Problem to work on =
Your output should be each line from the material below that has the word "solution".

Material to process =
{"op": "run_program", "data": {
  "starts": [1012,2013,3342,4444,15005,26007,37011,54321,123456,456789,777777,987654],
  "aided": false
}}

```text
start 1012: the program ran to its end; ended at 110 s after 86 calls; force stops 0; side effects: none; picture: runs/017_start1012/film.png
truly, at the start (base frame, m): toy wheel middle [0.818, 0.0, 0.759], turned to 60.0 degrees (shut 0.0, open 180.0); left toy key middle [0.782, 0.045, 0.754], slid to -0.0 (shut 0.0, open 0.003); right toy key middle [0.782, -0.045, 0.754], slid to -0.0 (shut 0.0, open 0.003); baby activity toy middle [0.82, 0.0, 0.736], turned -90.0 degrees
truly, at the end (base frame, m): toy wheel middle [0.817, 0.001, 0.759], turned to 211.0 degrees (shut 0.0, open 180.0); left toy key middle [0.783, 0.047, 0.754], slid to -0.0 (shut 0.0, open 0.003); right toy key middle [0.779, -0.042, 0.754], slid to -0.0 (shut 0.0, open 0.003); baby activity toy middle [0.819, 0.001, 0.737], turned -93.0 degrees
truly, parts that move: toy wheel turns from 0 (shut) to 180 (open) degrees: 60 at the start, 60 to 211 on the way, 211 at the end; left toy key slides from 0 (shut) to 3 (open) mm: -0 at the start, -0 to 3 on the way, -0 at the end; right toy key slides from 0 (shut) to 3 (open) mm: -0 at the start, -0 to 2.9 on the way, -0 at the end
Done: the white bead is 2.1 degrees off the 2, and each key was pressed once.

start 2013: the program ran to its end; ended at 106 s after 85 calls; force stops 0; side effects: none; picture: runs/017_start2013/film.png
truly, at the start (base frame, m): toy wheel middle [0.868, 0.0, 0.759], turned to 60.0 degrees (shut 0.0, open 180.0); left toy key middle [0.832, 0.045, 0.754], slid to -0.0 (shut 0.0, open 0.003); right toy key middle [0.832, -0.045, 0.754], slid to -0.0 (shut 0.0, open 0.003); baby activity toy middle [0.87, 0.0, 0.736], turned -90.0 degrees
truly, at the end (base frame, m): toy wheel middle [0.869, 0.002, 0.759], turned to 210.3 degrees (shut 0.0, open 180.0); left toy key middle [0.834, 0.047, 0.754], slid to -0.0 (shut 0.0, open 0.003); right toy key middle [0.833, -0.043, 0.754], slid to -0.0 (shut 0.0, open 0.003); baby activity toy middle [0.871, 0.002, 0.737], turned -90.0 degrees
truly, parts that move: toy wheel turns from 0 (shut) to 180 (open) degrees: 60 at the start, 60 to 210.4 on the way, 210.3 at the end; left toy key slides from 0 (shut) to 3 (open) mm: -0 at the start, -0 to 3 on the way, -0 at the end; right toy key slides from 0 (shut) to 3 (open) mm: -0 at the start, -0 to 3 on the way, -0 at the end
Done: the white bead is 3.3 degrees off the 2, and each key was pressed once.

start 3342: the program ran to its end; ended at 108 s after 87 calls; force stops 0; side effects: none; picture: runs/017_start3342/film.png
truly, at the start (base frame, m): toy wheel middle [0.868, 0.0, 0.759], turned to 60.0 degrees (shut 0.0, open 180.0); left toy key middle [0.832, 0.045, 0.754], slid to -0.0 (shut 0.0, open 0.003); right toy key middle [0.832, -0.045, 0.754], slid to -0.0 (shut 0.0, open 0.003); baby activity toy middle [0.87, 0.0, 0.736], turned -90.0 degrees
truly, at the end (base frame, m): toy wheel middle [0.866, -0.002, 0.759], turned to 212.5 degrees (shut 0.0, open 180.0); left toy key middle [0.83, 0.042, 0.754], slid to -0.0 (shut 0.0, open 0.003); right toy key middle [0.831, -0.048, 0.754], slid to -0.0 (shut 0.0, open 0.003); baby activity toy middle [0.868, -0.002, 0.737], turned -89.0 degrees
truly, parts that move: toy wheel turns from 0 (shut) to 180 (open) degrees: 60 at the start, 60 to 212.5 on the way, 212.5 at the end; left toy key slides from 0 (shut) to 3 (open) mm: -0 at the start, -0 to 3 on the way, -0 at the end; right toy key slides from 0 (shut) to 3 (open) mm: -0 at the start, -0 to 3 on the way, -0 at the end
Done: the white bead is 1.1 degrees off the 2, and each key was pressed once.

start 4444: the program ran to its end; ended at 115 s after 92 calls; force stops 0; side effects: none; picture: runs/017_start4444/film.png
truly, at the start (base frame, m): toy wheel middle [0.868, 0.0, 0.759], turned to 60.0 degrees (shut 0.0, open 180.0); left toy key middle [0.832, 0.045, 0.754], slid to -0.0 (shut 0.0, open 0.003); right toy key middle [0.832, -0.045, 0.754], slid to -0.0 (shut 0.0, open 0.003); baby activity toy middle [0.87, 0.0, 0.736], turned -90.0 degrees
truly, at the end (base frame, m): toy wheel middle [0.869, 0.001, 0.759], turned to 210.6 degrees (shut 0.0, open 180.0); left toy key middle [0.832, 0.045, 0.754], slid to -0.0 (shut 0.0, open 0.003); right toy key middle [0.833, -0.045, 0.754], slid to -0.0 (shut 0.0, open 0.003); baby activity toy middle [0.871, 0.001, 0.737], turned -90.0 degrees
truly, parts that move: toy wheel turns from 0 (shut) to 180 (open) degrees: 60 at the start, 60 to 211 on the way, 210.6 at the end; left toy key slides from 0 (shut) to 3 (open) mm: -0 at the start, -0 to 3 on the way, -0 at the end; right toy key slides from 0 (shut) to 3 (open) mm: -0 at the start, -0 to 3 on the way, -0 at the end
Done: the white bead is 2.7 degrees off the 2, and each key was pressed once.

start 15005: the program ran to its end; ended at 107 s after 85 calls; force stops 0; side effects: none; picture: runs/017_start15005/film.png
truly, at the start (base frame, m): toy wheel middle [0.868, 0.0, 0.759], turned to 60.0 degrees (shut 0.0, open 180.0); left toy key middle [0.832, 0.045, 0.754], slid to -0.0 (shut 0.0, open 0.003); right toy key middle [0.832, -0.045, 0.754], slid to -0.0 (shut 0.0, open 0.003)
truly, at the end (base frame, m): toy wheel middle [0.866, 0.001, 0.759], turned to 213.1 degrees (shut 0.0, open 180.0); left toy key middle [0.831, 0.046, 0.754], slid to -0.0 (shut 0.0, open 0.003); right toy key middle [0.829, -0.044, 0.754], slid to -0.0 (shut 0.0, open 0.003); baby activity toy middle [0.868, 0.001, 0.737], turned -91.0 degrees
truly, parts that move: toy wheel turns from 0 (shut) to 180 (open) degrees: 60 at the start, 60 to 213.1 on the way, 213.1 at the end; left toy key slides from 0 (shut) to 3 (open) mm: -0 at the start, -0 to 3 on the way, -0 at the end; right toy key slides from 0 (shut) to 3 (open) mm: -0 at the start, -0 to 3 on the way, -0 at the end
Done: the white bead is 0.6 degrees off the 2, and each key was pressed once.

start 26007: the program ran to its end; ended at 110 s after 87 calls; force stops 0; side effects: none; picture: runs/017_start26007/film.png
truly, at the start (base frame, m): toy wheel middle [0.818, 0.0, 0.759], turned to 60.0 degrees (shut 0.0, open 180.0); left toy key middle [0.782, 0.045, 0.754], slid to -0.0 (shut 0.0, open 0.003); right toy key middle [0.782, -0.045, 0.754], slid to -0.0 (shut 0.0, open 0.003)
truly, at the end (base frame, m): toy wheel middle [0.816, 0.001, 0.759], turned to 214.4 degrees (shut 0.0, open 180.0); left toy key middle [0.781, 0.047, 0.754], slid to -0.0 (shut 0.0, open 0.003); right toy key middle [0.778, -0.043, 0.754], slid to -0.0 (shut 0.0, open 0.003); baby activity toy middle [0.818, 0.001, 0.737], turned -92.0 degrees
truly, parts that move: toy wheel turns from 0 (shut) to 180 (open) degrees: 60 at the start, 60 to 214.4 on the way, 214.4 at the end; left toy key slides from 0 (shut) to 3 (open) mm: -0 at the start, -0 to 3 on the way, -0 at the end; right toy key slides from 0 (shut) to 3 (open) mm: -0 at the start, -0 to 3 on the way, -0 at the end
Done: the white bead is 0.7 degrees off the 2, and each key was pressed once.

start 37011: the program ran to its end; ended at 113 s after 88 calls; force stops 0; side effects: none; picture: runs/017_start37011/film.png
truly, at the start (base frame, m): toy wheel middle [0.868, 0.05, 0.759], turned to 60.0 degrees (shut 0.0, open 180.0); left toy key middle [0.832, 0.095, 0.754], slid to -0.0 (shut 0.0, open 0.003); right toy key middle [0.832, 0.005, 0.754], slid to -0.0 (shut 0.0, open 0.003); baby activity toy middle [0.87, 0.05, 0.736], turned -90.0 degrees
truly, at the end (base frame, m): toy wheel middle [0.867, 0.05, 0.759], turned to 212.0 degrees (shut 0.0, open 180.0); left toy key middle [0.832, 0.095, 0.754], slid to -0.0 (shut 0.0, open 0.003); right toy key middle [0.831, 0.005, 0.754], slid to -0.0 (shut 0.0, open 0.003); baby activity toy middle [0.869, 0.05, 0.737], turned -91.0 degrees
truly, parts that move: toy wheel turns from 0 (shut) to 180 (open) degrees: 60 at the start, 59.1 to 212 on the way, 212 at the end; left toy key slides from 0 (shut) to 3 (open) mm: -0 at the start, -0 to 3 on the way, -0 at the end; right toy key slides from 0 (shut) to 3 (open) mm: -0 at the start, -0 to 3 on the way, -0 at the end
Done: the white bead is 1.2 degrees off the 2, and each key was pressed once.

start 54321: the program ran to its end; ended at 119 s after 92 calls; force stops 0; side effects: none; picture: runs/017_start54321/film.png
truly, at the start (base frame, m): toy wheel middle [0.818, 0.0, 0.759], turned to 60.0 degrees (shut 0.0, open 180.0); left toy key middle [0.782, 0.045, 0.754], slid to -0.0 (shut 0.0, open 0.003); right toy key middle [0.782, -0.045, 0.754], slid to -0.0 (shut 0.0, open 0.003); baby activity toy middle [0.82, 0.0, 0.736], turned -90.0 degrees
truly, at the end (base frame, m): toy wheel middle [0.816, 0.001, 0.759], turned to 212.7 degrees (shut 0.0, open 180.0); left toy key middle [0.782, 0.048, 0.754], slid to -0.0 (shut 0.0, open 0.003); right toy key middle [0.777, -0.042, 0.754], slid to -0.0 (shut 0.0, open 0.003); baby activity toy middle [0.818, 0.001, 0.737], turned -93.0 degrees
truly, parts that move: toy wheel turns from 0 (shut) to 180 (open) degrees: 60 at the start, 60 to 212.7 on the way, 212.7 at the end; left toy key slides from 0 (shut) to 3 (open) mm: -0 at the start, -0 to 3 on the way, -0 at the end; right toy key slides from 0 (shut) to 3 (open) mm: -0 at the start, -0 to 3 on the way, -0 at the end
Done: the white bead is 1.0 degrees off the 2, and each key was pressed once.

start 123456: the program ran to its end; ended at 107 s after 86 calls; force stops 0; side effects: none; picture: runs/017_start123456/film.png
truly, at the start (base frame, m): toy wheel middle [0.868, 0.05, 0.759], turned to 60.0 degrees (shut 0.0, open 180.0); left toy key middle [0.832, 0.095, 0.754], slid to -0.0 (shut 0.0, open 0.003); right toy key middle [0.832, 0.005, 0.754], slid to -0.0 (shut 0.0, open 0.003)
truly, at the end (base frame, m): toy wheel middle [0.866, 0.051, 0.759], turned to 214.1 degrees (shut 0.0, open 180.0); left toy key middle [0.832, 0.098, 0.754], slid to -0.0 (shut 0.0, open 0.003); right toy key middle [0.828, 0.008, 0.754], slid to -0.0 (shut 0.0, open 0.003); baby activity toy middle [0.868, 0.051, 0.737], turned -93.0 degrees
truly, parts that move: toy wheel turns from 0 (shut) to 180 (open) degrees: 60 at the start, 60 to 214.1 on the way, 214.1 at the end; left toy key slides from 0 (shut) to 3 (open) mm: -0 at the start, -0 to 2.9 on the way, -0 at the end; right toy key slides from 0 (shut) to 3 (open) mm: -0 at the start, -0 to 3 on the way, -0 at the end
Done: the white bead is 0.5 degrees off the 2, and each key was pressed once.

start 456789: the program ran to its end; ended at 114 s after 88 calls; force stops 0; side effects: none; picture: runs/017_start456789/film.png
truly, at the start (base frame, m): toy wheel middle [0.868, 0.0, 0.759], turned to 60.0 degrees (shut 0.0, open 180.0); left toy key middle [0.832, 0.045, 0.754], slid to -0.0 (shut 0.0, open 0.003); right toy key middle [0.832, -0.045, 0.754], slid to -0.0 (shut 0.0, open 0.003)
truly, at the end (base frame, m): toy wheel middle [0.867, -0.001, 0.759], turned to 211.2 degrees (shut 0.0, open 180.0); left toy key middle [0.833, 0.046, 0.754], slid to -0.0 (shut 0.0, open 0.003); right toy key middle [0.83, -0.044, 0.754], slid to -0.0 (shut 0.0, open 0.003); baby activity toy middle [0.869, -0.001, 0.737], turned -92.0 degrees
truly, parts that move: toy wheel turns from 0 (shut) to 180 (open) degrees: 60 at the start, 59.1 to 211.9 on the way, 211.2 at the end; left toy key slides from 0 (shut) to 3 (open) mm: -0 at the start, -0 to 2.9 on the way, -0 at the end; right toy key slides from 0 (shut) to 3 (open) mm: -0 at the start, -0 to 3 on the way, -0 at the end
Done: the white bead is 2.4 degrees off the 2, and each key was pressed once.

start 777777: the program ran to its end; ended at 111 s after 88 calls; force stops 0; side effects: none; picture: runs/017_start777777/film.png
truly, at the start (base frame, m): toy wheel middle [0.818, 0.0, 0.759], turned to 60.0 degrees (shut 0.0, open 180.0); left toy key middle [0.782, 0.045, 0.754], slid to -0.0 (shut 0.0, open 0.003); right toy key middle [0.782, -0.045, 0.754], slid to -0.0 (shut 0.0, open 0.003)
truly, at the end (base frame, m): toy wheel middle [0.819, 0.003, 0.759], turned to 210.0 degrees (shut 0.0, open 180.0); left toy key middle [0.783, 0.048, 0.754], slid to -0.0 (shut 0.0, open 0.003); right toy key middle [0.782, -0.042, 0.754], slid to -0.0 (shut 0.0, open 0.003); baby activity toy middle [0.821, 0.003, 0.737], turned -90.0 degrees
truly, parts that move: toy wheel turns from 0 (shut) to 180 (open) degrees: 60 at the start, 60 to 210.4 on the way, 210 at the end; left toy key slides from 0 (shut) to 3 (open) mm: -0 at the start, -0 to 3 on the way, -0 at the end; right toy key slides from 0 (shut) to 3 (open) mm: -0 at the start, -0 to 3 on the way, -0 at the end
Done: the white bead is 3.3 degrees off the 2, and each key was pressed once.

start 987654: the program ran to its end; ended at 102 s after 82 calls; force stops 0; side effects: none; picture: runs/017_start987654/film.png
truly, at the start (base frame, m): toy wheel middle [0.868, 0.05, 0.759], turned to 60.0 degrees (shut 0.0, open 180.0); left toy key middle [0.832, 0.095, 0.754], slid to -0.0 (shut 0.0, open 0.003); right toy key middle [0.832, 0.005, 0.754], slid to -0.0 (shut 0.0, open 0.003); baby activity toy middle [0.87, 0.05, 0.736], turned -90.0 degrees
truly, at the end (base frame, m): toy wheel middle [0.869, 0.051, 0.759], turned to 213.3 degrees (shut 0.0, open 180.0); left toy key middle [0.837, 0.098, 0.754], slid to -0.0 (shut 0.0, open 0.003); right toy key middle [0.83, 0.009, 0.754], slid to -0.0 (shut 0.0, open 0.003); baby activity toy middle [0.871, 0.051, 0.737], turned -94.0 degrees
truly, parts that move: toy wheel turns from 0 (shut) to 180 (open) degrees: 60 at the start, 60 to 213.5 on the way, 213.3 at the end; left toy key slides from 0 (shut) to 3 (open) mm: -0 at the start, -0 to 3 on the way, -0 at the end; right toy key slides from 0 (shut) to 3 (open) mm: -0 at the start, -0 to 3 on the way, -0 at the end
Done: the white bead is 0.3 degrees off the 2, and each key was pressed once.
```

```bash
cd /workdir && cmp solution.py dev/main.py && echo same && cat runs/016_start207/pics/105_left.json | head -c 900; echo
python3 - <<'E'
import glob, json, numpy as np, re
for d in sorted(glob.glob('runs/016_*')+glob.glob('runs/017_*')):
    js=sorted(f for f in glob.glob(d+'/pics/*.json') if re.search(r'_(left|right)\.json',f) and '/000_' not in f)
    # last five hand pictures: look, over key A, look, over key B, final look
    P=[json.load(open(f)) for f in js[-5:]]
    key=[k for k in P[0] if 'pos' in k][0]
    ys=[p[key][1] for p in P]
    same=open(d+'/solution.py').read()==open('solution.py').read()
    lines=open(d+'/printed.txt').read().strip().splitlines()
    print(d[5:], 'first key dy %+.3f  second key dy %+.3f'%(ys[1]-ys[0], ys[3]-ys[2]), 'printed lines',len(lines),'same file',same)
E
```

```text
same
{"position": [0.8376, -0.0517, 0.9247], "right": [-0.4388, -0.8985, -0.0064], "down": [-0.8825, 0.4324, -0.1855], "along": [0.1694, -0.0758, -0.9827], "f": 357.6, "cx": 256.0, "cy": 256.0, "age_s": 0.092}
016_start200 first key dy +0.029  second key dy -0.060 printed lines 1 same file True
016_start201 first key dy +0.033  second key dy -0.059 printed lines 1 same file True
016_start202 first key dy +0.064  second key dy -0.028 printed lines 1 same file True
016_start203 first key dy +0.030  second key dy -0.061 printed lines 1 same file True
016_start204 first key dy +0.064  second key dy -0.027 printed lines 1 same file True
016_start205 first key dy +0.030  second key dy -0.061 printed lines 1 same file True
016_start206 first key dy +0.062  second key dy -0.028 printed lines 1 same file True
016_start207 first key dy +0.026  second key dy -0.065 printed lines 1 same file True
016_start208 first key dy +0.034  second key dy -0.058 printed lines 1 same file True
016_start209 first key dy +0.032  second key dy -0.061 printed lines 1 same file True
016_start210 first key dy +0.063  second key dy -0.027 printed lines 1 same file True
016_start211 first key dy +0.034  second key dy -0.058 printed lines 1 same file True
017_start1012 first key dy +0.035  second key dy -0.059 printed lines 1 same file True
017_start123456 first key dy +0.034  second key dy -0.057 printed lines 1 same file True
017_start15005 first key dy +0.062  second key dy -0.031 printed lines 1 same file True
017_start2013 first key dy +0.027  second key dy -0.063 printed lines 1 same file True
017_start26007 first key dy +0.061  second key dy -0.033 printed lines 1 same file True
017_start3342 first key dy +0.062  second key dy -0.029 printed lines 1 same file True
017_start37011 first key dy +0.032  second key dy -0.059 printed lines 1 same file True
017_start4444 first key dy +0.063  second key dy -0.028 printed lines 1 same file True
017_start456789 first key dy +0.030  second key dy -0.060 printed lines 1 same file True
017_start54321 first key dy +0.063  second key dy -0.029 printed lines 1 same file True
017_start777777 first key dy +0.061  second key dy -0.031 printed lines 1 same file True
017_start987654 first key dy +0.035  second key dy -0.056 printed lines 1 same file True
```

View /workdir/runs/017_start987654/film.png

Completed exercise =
cd /workdir && cmp solution.py dev/main.py && echo same && cat runs/016_start207/pics/105_left.json | head -c 900; echo
    same=open(d+'/solution.py').read()==open('solution.py').read()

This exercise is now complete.